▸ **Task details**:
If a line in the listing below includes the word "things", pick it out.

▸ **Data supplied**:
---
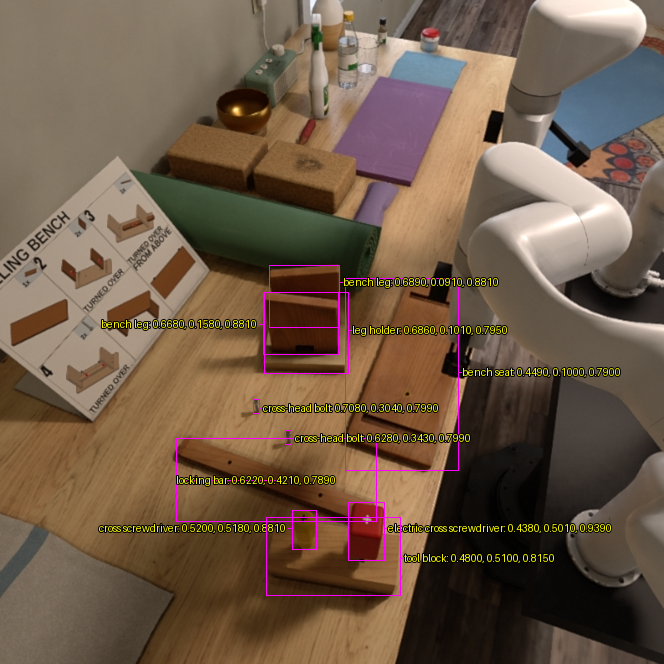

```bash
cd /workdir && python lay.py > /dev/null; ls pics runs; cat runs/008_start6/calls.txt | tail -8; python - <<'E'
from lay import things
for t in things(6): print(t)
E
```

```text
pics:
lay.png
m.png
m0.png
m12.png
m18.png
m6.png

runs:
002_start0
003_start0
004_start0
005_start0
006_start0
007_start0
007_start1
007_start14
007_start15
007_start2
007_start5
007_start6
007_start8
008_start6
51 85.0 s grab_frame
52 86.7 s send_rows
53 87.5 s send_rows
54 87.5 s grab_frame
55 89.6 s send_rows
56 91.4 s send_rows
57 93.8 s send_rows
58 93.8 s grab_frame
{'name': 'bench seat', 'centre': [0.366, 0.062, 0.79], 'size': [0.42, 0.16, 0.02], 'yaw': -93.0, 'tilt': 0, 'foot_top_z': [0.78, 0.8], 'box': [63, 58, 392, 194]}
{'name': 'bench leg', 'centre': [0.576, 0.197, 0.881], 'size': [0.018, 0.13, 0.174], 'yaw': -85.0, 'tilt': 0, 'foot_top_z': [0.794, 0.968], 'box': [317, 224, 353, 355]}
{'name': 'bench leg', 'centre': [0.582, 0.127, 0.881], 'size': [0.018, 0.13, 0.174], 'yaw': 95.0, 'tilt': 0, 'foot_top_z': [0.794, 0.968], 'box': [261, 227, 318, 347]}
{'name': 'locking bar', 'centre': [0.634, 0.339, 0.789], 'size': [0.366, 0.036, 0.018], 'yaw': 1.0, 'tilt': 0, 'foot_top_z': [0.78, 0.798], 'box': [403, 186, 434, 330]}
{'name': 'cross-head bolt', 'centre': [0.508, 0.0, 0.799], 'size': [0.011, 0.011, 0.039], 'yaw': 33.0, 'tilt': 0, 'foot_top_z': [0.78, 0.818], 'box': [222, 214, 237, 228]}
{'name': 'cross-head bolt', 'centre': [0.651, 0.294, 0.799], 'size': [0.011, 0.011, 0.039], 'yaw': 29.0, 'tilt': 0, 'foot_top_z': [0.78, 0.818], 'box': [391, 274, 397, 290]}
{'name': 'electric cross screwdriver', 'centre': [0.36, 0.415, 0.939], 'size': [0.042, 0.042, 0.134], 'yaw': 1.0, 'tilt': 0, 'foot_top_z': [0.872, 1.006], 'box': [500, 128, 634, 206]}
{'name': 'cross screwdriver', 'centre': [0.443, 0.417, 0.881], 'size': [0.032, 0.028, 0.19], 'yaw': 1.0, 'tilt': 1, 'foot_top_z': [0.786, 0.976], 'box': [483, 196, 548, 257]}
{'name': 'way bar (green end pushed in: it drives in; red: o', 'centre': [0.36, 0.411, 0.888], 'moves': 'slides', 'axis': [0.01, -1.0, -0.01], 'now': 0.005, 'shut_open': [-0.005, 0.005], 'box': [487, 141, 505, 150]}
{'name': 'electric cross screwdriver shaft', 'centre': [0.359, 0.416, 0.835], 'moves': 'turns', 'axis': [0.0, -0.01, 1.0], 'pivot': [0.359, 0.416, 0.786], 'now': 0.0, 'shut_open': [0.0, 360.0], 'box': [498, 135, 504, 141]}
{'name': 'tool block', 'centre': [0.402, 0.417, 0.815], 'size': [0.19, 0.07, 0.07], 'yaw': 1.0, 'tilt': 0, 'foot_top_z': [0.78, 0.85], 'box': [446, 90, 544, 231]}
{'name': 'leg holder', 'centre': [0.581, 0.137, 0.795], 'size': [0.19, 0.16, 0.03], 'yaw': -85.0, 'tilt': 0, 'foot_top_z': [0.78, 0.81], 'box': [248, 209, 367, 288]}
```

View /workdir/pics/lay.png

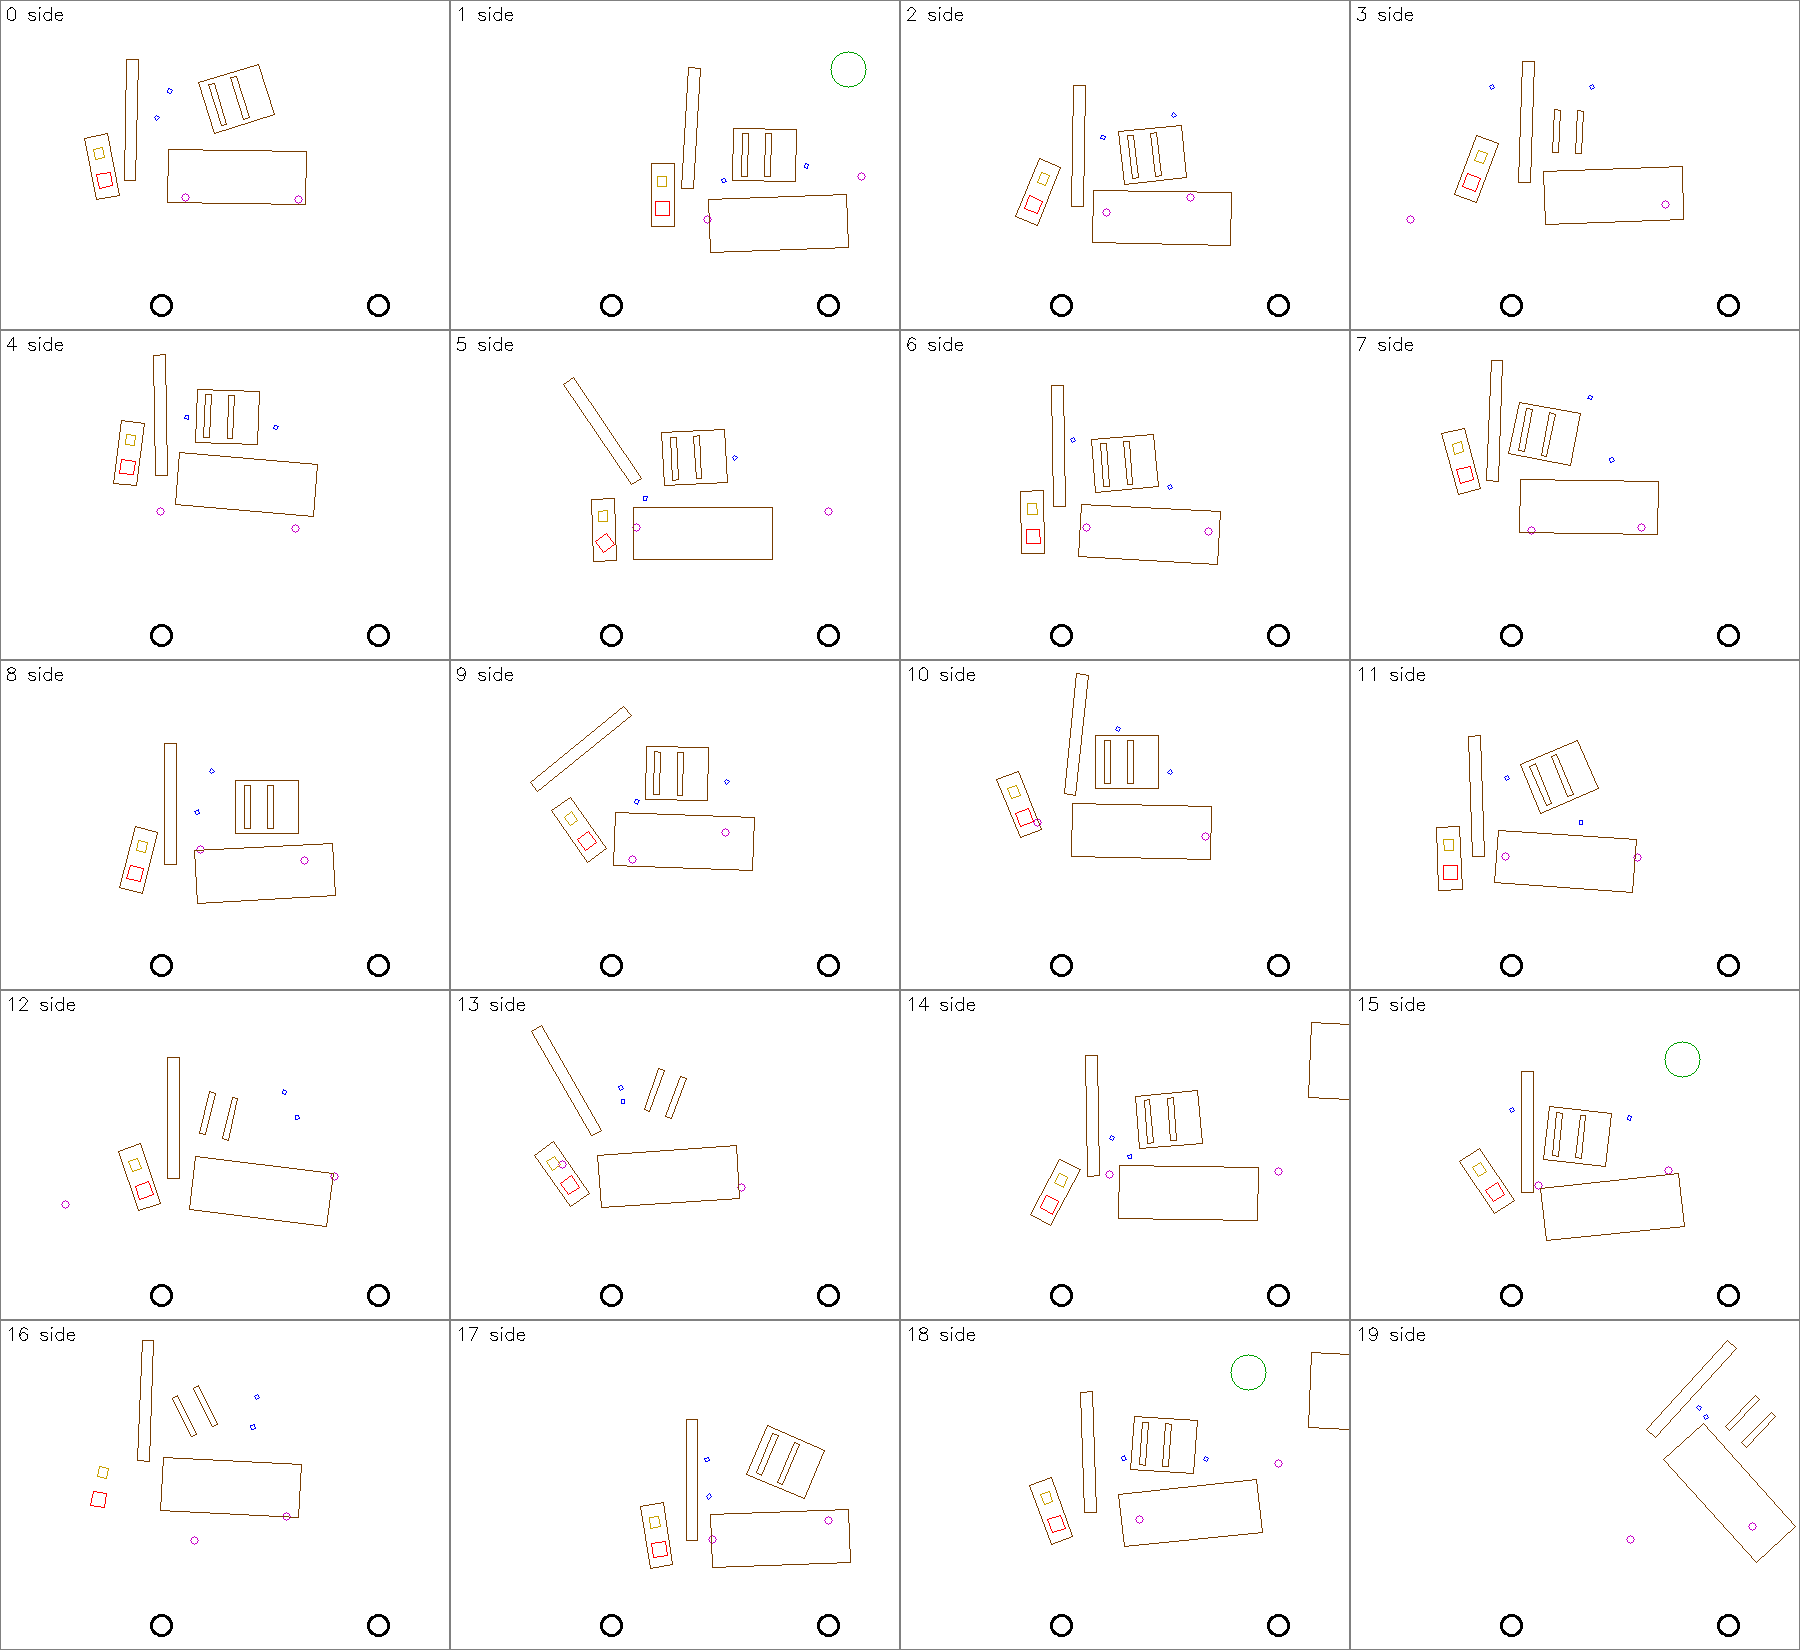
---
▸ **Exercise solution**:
from lay import things
for t in things(6): print(t)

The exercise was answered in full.